Right: The original plain white cover. Left: The cover of my first book fell off, so I made a new cover for it. |
Last night I didn’t have anything prepared for this week’s blog post. My conversational fallback is to talk about the weather. Hoping to avoid a weather report, I came up with this essay. We’ll save the weather for another post.
It's funny the little things I remember, when as a general rule, I forget everything. For instance, I understand that I lived throughout the 1980’s – but I don’t think I've any authentic, first person memories of doing so. I can work out what I was doing during those ten years – sort of – and from that knowledge I can reconstruct some incidents from that era – as in I know I had to have done this or that. But I gather that most people are able to actually relive, in their minds, hours and hours of actual incidents from their past. I’ve never been able to do that for that reason. So it is remarkable when I do remember an incident at all.
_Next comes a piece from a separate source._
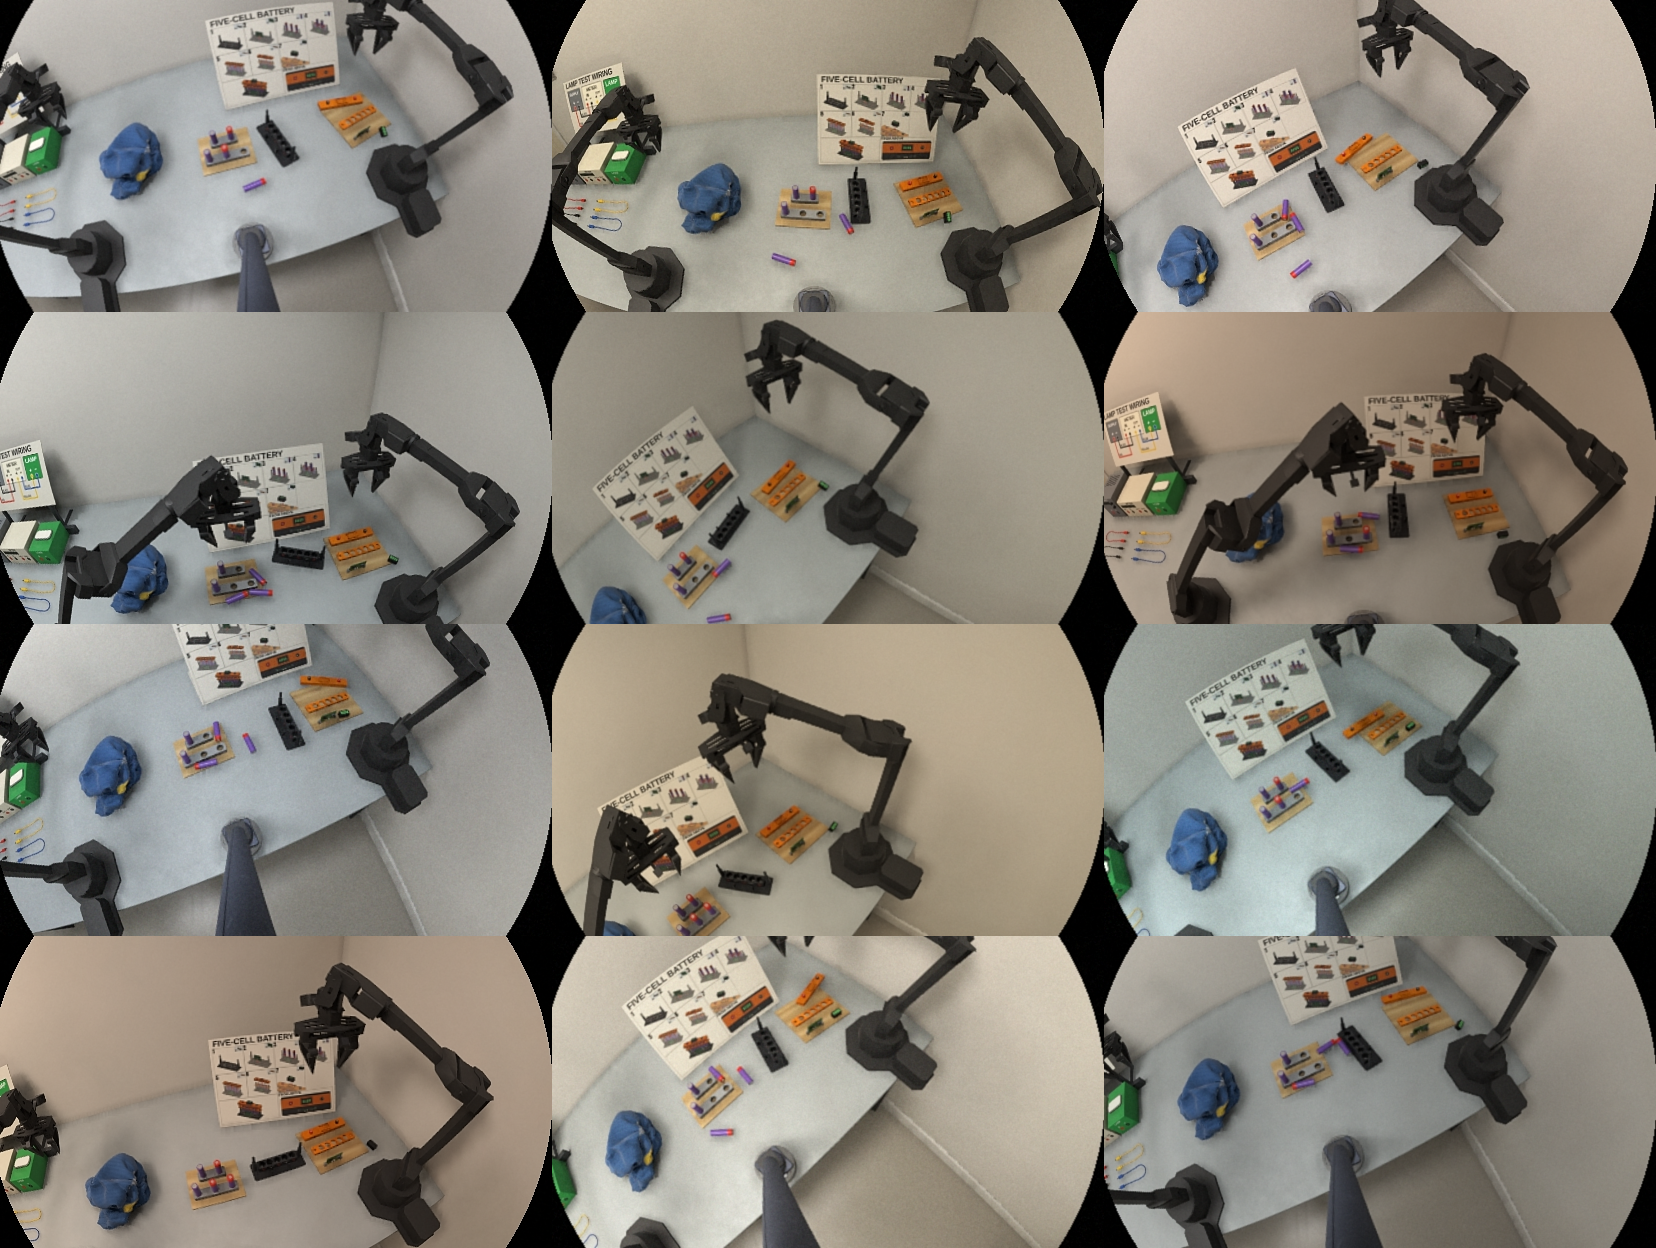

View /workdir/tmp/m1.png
Indeed, I based one of my novels, Sailing to Redoubt, on a remembered dream from when I had to have been five to seven years old. Which brings me around to the subject of this post: Islandia.
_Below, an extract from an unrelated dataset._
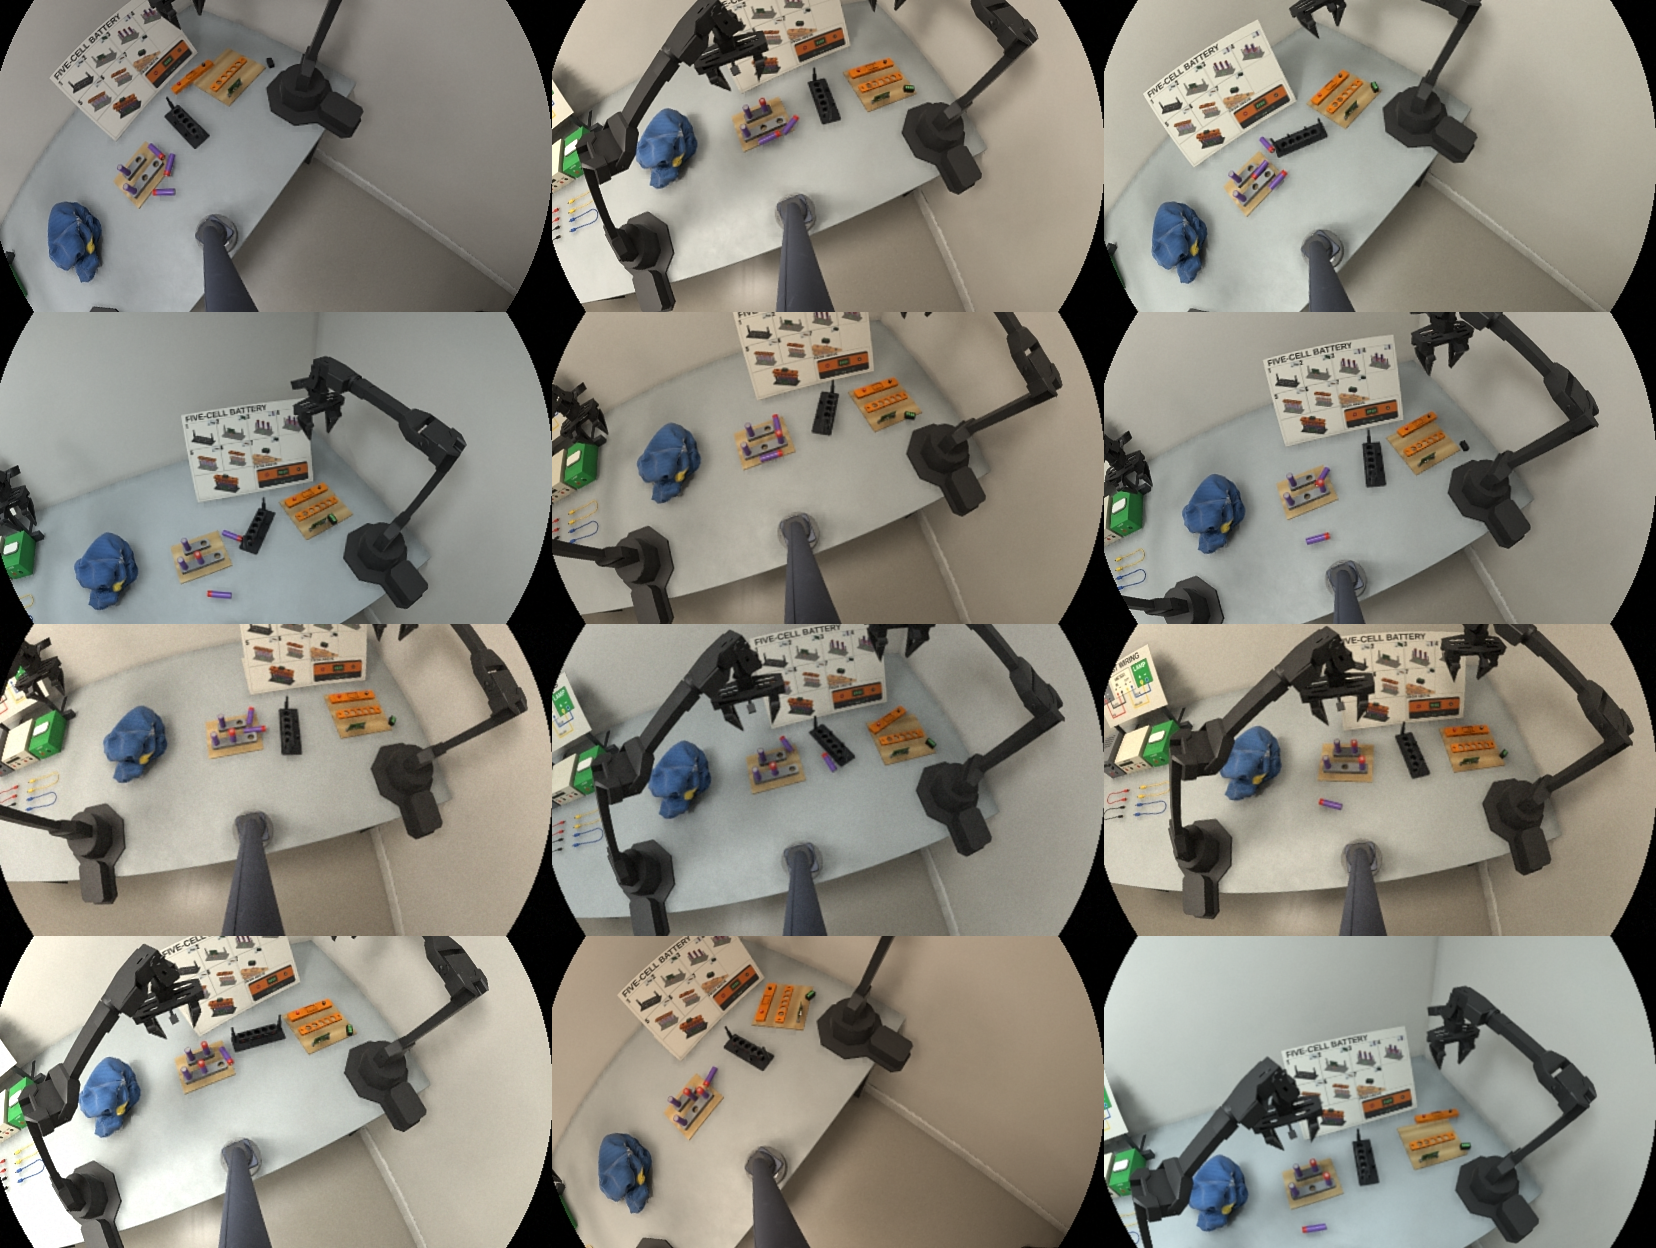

I have a distinct memory of picking up and looking over the book pictured above (on the right): Austin Tappan Wright’s utopian/fantasy/make-believe world Islandia. I have no idea why I remember doing so. Though to be clear I remember doing it -- I can't recall the actual scene. The memory goes back to 1966 when this version was released. I know that it wasn’t in the usual card shop where I purchased most of my books back in those days, so it must have been a book shop -- Walden’s? or B Dalton?
As you can see, the cover is plain white (ala White Album?) with the title and the blurb “One of the great “underground” novels of the twentieth century.” It was a big thick book – 944 pages thick. The back cover, like the front cover had the title, some blurbs from the New Your Times, the New York Herald Tribune, and Orville Prescott, whoever he was. Plus a brief synopsis;
“ISLANDIA has been an underground classic for over two decades. Signet’s republication of this great book brings before the public one of the most staggering feats of literary creation – a detailed history of an imagined country and a young American’s adventure there… among the people he met and the women he loved.
THE SPELL OF ISLANDIA IS POWERFUL. As Norman Cousins described the book’s power in The Saturday Review: “Islandia, like life, was real; Islandia was earnest. Little by little it became recognized for the miracle it was.”
I considered buying it, but in the end passed on it – it was probably in the science fiction section, or I would never have come across it, but it wasn’t science fiction enough for me to plunk down the $1.25 (when most paperbacks were $.50 - $.75) back then.
But, for some reason I never forgot it. And perhaps 12 years later, I'm vague on the date, but I know the place, I came across a copy of it in Oklahoma Street Library, pulled it off the shelf and started reading it. It wasn’t my local library so I couldn’t take it home, but once again, strangely enough I remembered the incident.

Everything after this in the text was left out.